Donald Trump Reveals Queen Elizabeth’s Hidden Pain Over Harry and Meghan: ‘She Was Stunned’
The president tells journalist Susan Page what he saw behind the Queen's composure—and why he believes the Sussexes broke her heart.
The late Queen Elizabeth II took many secrets to her grave. According to Donald Trump, one of them was exactly how much Prince Harry and Meghan Markle had broken her heart. In a new book, US President Donald Trump pulled back the curtain on a series of private conversations with the late Queen—and the picture that emerges is one of a monarch who said very little but felt a lot. And the reason behind it was the Sussexes, whose departure from royal life Trump believes, wounded the Queen far more deeply than she ever let on.
"I asked her about it constantly," Trump told journalist Susan Page, whose book The Queen and Her Presidents: The Hidden Hand That Shaped History is published this week. "I'd say, 'Come on, tell me.' 'No, no. It's very nice.' Everybody was nice. She liked everybody." Tom Sykes, writing in The Royalist about the excerpt, flagged this as one of the book's most compelling passages—a window into the Queen's private pain, filtered through the singular lens of a man not exactly known for his own diplomatic restraint. Trump told Page he saw straight through the deflection. "She would always say, 'No, no, would be lovely, lovely,'" he said. "But it wasn't lovely, and I think it hurt her. I really think it hurt her. It was tremendous dissension, and I just don't think they treated her with the respect that she should have, frankly."
He went further. "I actually told her I couldn't do what she does, because she was very cool on the subject," Trump said. "She would talk about it but never said anything bad about either of them, and I think she loved Harry, really loved Harry. But Harry's been, I feel, led astray. I really do. I think he's been terribly led astray."
Sykes noted that, if one removes the bravado, what remains is a president saying the Queen was devastated by her own grandson. "It's just so disrespectful the way that happened, and she didn't deserve that," Trump told Page. "This is a woman whom everybody respected so much. I think she was stunned by what was happening, actually. She couldn't believe it in real time." The Sussex revelations are not the only bombshells Sykes flags in his coverage of the book.

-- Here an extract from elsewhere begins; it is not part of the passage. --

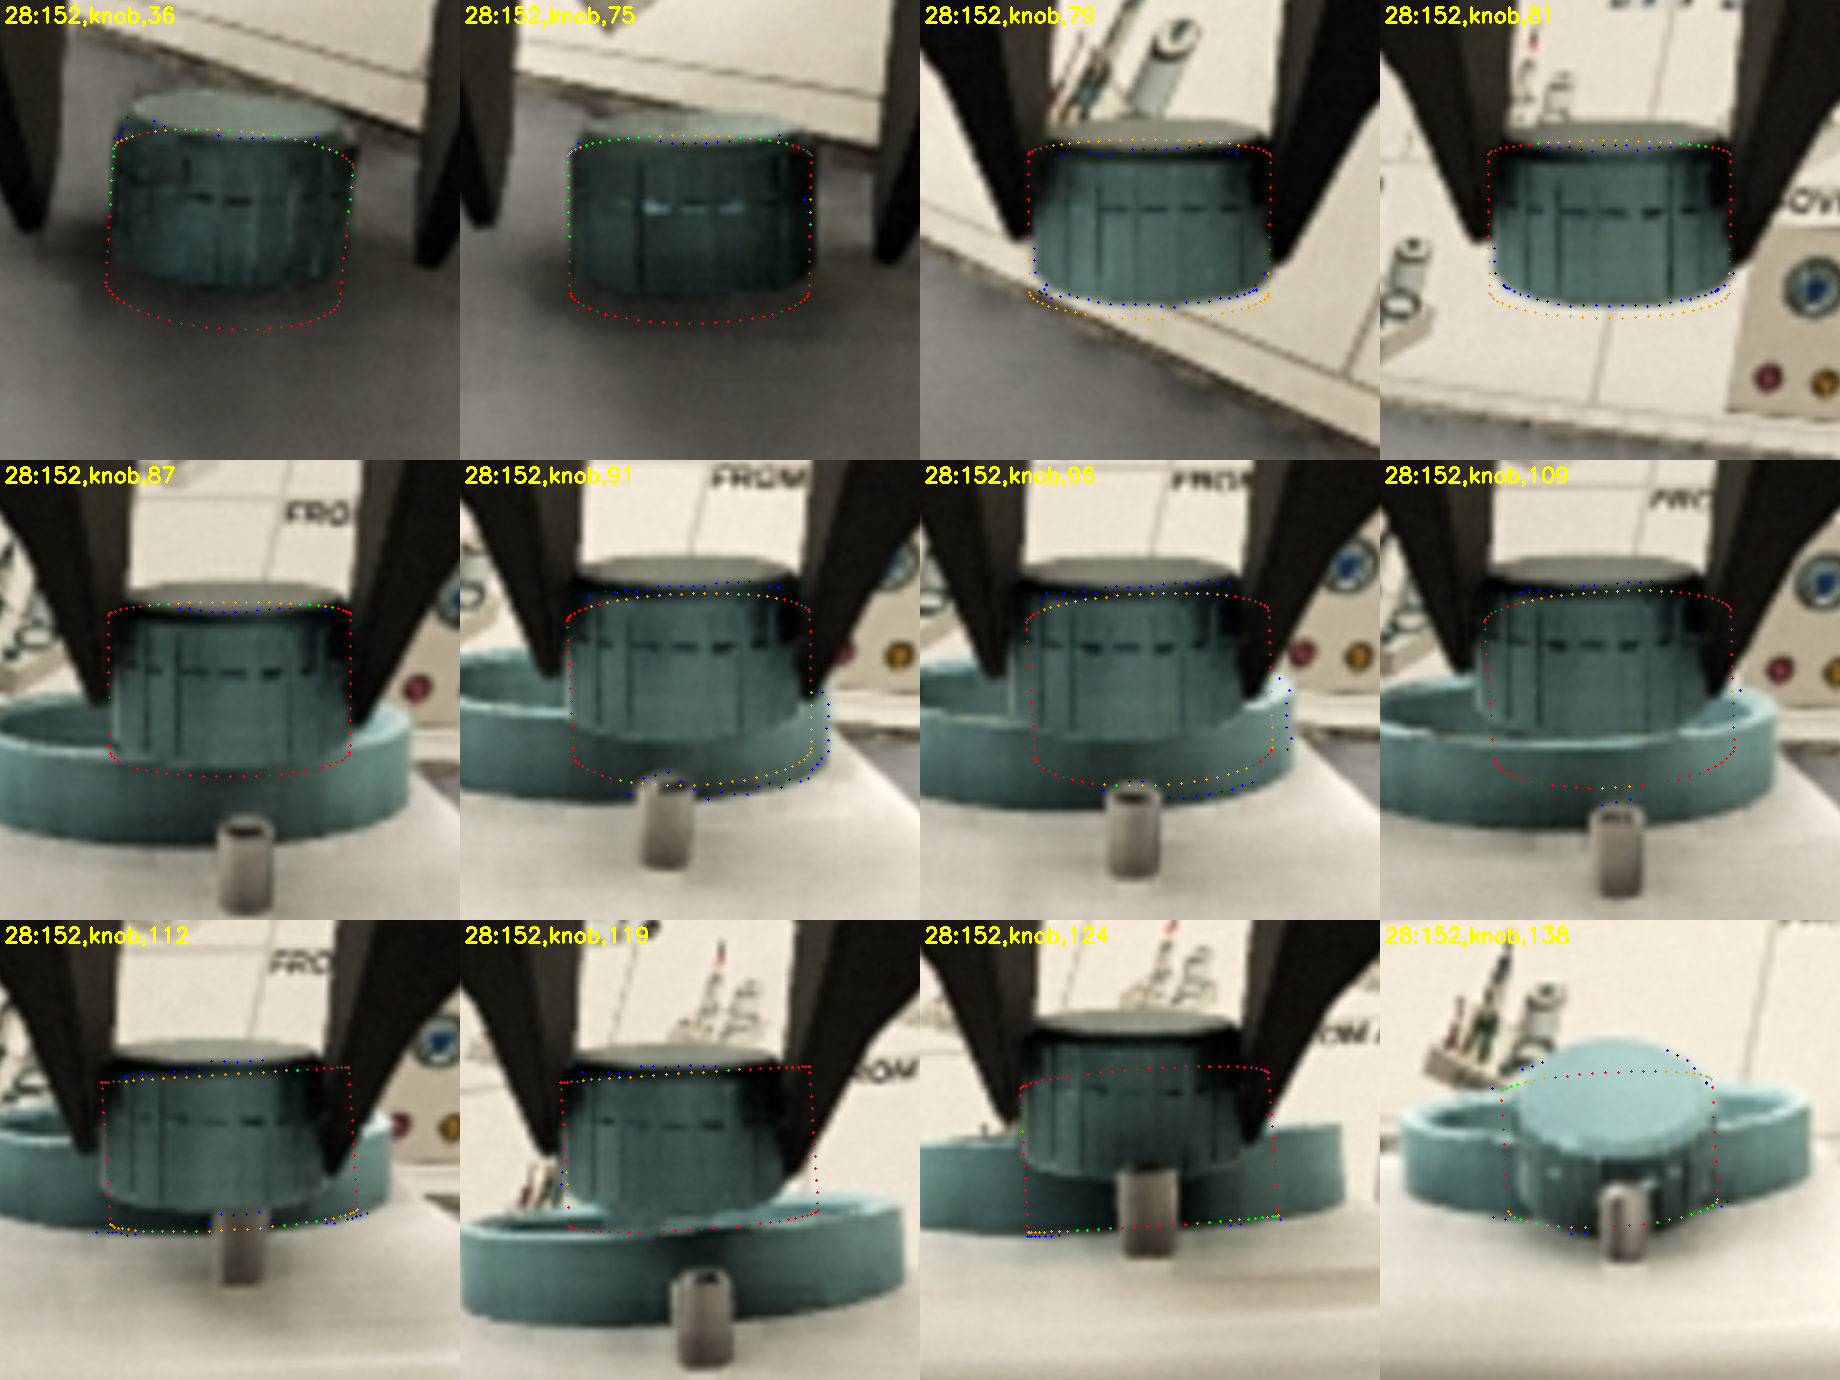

Sykes also detailed the Queen's private views on Brexit. Page wrote in the book that during a private lunch with Barack Obama on April 22, 2016, the day after her 90th birthday, the Queen made her feelings known. Obama told Page she had effectively asked why a prime minister who understood politics would call a public referendum on a matter of such consequence without knowing the result. Obama said he was surprised by her candor—and that it was the only time she had ever commented directly on British politics to him.
Sykes also notes that Trump was, by his own admission, utterly enchanted by the Queen—and repeatedly tried to get her to say something she shouldn't. He pushed her for her favorite president and prime minister and suggested it must have been Churchill. Each time, she deflected. "No, no, no. He was wonderful, Winston. But they were all so good. They worked so hard." Trump's ultimate conclusion was that, "I couldn't get her to say a bad thing about anybody."